Los prometedores estudiantes universitarios de Nicaragua no son "terroristas", sino más bien representan el motor capaz de conducir a su país hacia un mundo más próspero futuro. Solo pueden hacerlo si pueden desarrollar de manera segura y libre talentos y sueños en su propio país. Si se confirma, buscaré nuevas formas para que los Estados Unidos apoyen la Pueblo nicaragüense en su camino hacia la libertad y la prosperidad.

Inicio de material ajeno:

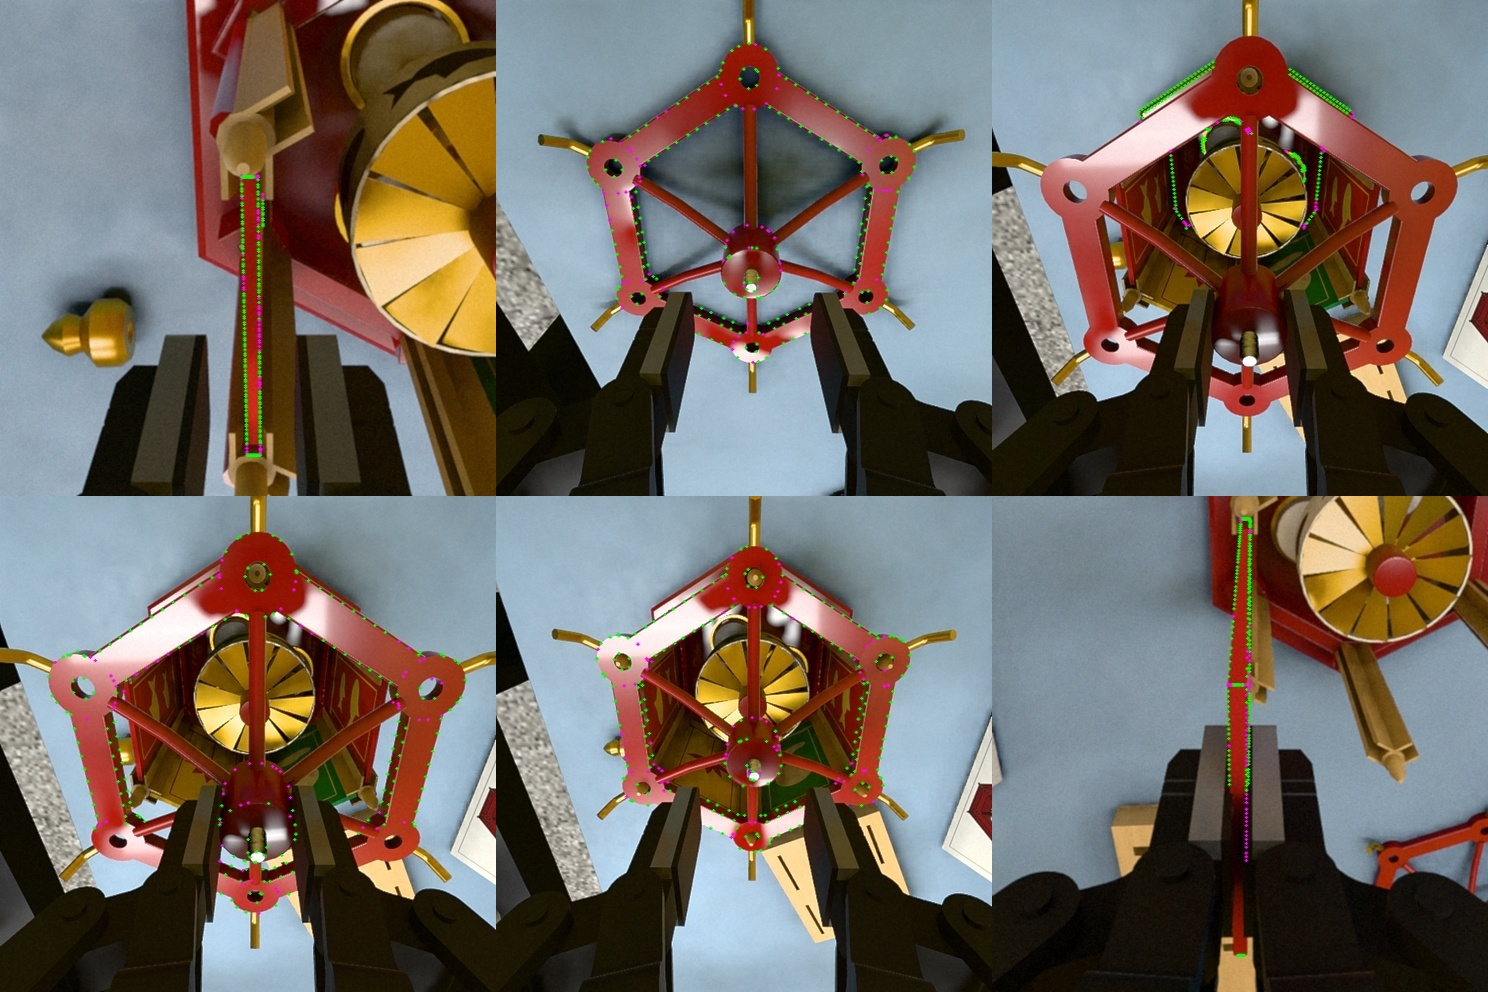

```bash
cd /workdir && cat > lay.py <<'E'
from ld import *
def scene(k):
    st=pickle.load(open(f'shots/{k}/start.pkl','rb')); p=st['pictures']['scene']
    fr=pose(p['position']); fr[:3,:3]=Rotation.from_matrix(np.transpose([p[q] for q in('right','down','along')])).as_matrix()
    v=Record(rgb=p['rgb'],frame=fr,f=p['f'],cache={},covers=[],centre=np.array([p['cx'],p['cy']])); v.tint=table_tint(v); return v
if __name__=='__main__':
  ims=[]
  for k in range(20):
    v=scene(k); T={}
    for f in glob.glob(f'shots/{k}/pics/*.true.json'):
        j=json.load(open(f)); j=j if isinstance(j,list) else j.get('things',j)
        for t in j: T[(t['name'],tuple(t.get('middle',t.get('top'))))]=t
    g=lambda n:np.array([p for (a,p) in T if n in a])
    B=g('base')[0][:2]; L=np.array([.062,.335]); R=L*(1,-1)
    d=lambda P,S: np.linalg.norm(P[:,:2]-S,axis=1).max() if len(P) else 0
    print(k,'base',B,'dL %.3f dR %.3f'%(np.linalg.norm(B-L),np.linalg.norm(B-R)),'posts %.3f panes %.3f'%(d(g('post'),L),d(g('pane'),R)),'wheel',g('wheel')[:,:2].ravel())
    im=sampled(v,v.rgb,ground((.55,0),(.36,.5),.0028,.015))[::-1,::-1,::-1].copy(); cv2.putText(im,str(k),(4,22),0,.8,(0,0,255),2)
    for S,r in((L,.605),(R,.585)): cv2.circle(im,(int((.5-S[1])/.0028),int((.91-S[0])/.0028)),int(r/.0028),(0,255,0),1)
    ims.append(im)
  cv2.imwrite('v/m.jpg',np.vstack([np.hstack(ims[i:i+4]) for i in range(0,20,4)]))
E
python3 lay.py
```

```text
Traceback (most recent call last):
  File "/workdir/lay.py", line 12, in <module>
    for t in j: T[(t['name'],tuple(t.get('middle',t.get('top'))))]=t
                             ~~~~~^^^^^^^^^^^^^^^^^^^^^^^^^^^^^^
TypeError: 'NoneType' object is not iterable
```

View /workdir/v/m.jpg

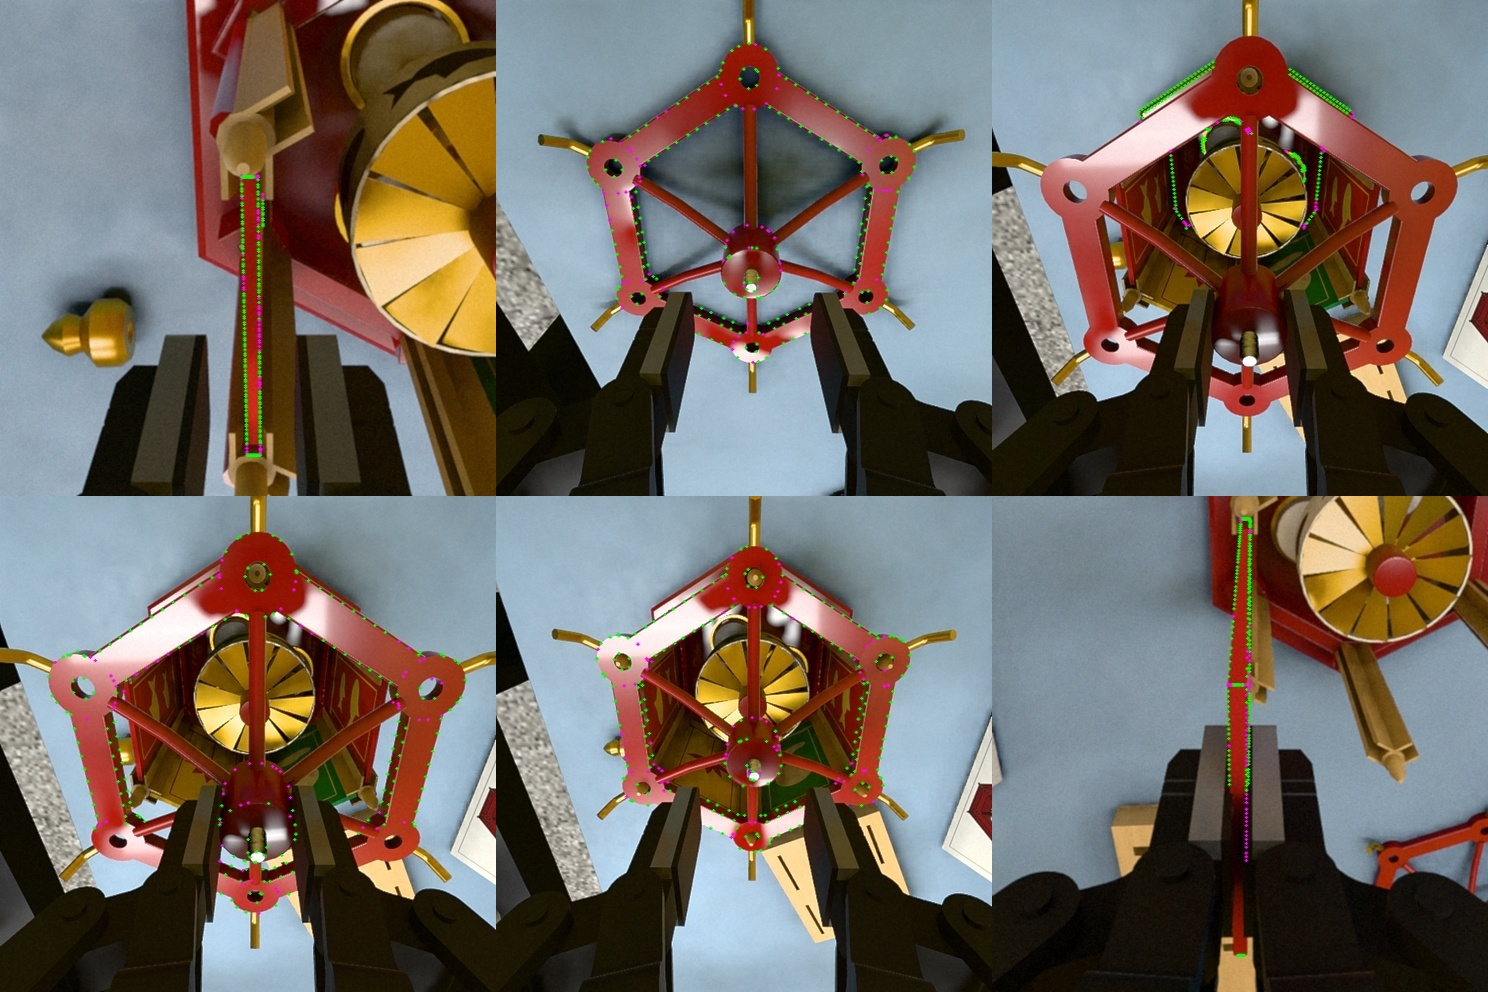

También perseguiré cooperación en cuestiones de seguridad nacional de Estados Unidos, como antinarcóticos, como apropiado, teniendo en cuenta la evolución de la crisis actual. Y me aseguraré, como una cuestión de la más alta prioridad, la protección de los ciudadanos de los Estados Unidos y la Misión personal en Nicaragua. Sr. Presidente, Miembros del Comité, nuevamente les agradezco su consideración de mi nominación, y doy la bienvenida a sus preguntas.

INFORME PARA EL COMITÉ DE RELACIONES EXTERIORES

SENADO DE LOS ESTADOS UNIDOS

ASUNTO: Nominación de Embajador: Certificado de

Competencia demostrada - Servicio exterior

Ley, Sección 304 (a) (4)

POST: República de Nicaragua

CANDIDATO: Kevin K. Sullivan

Kevin K. Sullivan, miembro de carrera del Servicio Exterior Senior, clase de Ministro Consejero, es actualmente Representante Permanente Adjunto de la Misión de los Estados Unidos ante la Organización de Estados Americanos en Washington, DC, cargo que ocupa desde 2016. A Veterano de 30 años del Servicio Exterior, el Sr. Sullivan habla español con fluidez y es uno de los principales expertos del Departamento de América Latina. Mientras se desempeñaba como Jefe Adjunto de Misión / Encargado de Negocios en Buenos Aires, Argentina (2013-2016), persuadió a los altos cargos argentinos para que resolvieran una deuda de diez mil millones de dólares a miembros del Club de París por una década. Como Subjefe de Misión en la Embajada de los Estados Unidos en Lilongwe, Malawi (2007-2010), administró la programación de $ 100 millones en asistencia anual de los EE. UU. Centrada en la salud y el crecimiento económico. Sus habilidades de liderazgo y gestión, junto con su experiencia regional y habilidades de comunicación, lo convierten en un excelente candidato para el Embajador de los Estados Unidos en Nicaragua.

El Sr. Sullivan también ha servido al Departamento de Estado como Director de la Oficina de Política Económica y Coordinación de Cumbres, Oficina de Asuntos del Hemisferio Occidental (2010-2013), Consejero Político / Económico, Embajada de los Estados Unidos Addis Abeba, Etiopía (2005-2007), Oficial Económico , Embajada de los Estados Unidos en Santiago de Chile (2001-2005), Oficial Económico, Embajada de los Estados Unidos en Buenos Aires, Argentina (1997-2000) y Oficial Económico, Oficina de Asuntos Cubanos, Oficina de Asuntos del Hemisferio Occidental (1994-1997). Fue Oficial de Relaciones Internacionales, Oficina de Planificación de Políticas, Oficina de Asuntos del Hemisferio Occidental (1992-1994), Oficial de Servicios Generales, Embajada de los Estados Unidos en Banjul, Gambia (1990-1992) y Vicecónsul, Embajada de los Estados Unidos en Santo Domingo, República Dominicana (1988 -1990). Antes de unirse al Servicio Exterior, fue un oficial de Admisiones en la Universidad de Georgetown.

El Sr. Sullivan obtuvo una licenciatura en la Universidad de Georgetown y una maestría de la Universidad de Princeton. Ha recibido numerosos reconocimientos notables del Departamento de Estado, así como el Premio "Puente de las Américas" del Consejo de Estudios Americanos (Argentina). Además del español, el Sr. Sullivan habla francés básico.